Two surviving artifacts of Said's Arabic writing provide insight into the complicated interplay between Christianity and Islam in his life. The first is a transcription of the 23rd Psalm, which Said had recorded in Arabic and which was later translated back into English by Professor R.D. Wilson of the Princeton Theological Seminary. The translation reveals that Said prefaced the psalm with the invocation, "In the name of God, the merciful and gracious. May God have mercy on the prophet Mohammed." (Foard "True"). The second artifact is a card bearing Said's Arabic script. Inscribed on the back is the following explanation in English: "The Lord's Prayer written in Arabic by Uncle Moreau (Omar) a native African, now owned by General Owen of Wilmington N. C. He is 88 years of age & a devoted Christian." The Arabic text, however, is not the Lord's Prayer, but actually a Koranic passage from Surat 110 ("The Help"), which predicts a mass conversion of unbelievers to Islam in which men will "[enter] the religion of Allah in companies" (University).

It is unclear how the writer of this English inscription came to believe that a passage from the Koran represented the Christian "Lord's Prayer," but this misapprehension of Said's Arabic text should serve as a caveat about his statement in the Autobiography that "now I pray 'Our Father,' etc" (p. 794). It is impossible to know which religion, or combination of religions—if any at all—Said embraced in his heart of hearts. But it is clear that his "conversion" to Christianity, undertaken, as he put it, "according to power" after his capture by "wicked men," represented a conflicted product of epistemological and physical violence. The contradictory accounts of the life of Omar ibn Said, including his own extant writings, reflect an identity that was always in danger of appropriation by dubious friends and that may forever be lost in translation.

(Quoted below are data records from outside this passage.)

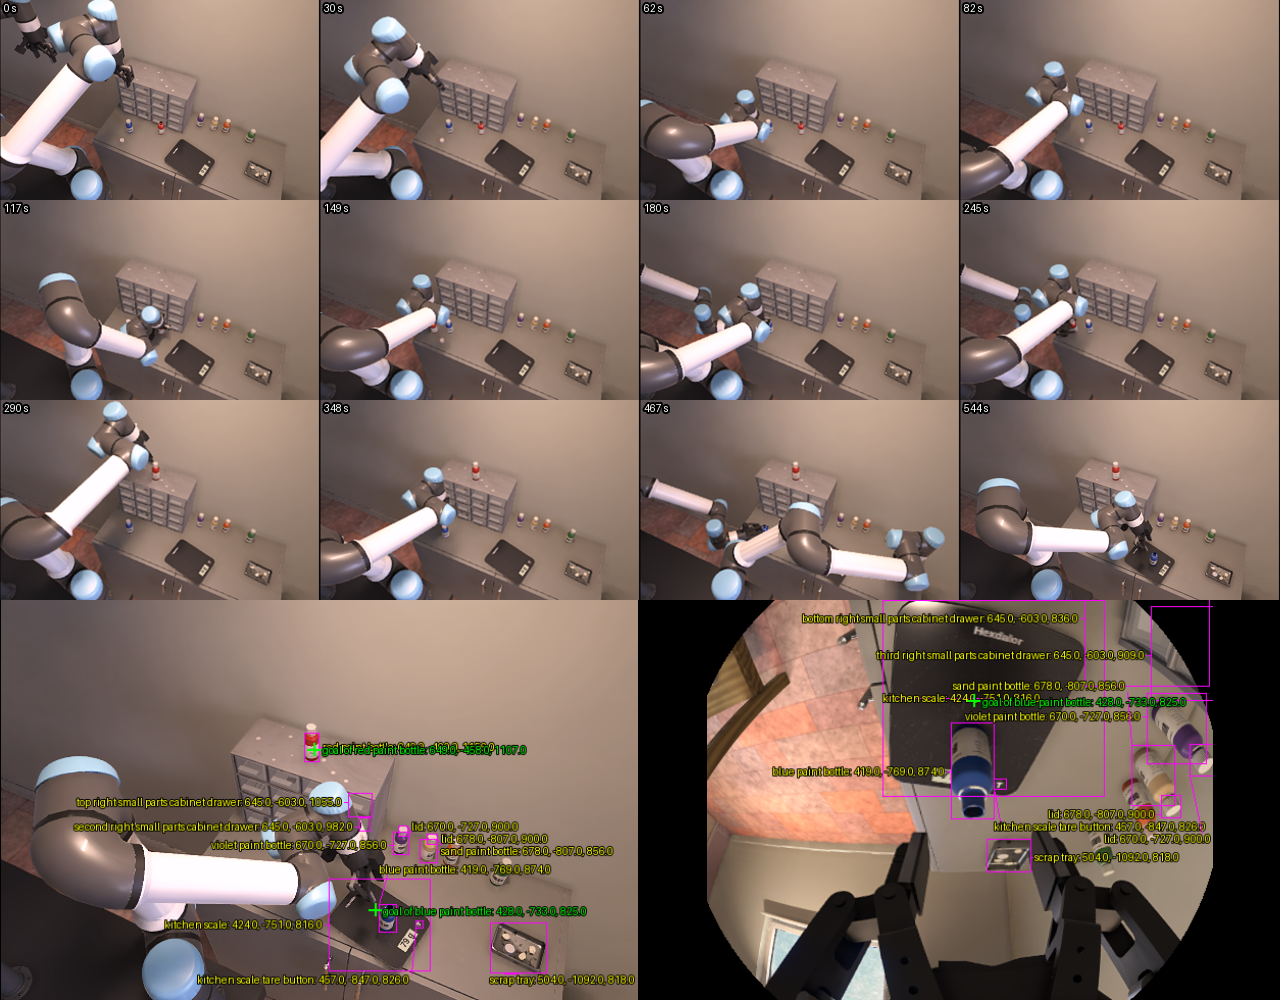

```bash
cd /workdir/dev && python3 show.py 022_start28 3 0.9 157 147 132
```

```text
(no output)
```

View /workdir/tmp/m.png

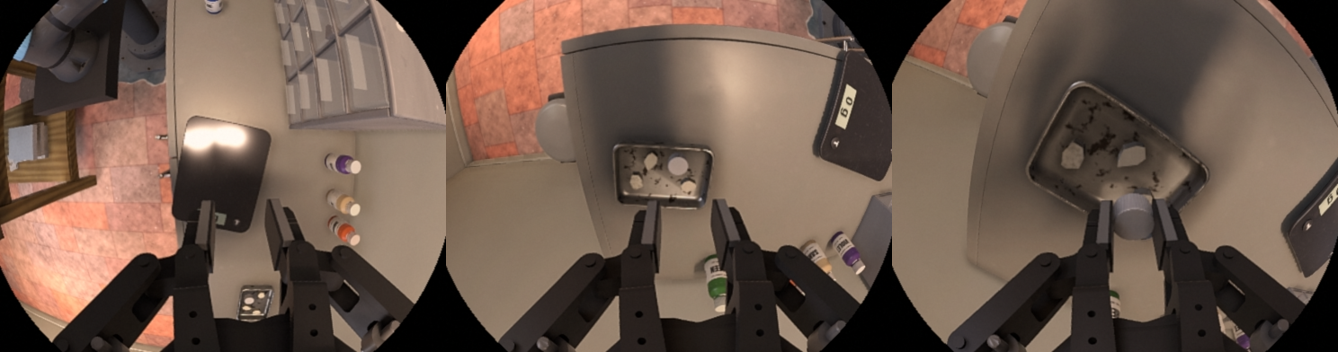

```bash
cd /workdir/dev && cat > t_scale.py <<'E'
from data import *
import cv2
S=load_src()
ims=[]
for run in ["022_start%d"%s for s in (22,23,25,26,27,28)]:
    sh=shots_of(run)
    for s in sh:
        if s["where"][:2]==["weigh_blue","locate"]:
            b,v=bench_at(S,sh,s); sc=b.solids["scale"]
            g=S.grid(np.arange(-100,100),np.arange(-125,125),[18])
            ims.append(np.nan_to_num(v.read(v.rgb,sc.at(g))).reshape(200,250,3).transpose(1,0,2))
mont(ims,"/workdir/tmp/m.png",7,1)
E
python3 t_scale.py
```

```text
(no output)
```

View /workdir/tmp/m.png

Works Consulted: African Online Digital Library, "The History and Culture of Futa Toro, Senegal and Mauritania", referenced 5 Oct 2007; Barry, Ellen, "Owning Omar," The Boston Phoenix online, 6 Jul 1998, 22 Feb 2008, http://weeklywire.com/ww/07-06-98/boston_feature_1.html; Foard, John Frederick, "A True Story of an African Prince in a Southern Home," North America and Africa: Their Past, Present and Future, and Key to The Negro Problem, Statesville, NC: Brady, 1904; Foard, John Frederick, "Scrapbook of John Frederick Foard," Chapel Hill: University of North Carolina Library, North Carolina Collection; Harris, Carrie A., "Omeroh," The South-Atlantic: A Monthly Magazine of Literature, Science and Art, Vol. VI, No. 2 (Sept 1880): 97-100; Powell, William S., ed., "Omar ibn Said, b. 1770?" Dictionary of North Carolina Biography, Chapel Hill: University of North Carolina Press, 1996, referenced 26 Oct 2007; "Prince Moro," The Christian Advocate, Philadelphia: July 1825, 306-307; Said, Omar ibn, "Surat al-Nasr," ; Said, Omar ibn, "Autobiography of Omar ibn Said, Slave in North Carolina, 1831," The American Historical Review, Vol. 30, No. 4 (Jul., 1925), pp. 787-795; "Uncle Moreau," The North Carolina University Magazine, Vol. III, No. 7 (Sept 1854): referenced 26 Oct 2007; University of Michigan Digital Library Production Service, The Koran, M.H. Shakir, transl., The Online Book Initiative, Tahrike Tarsile Qur'an, Inc., 1983, referenced 12 Oct 07.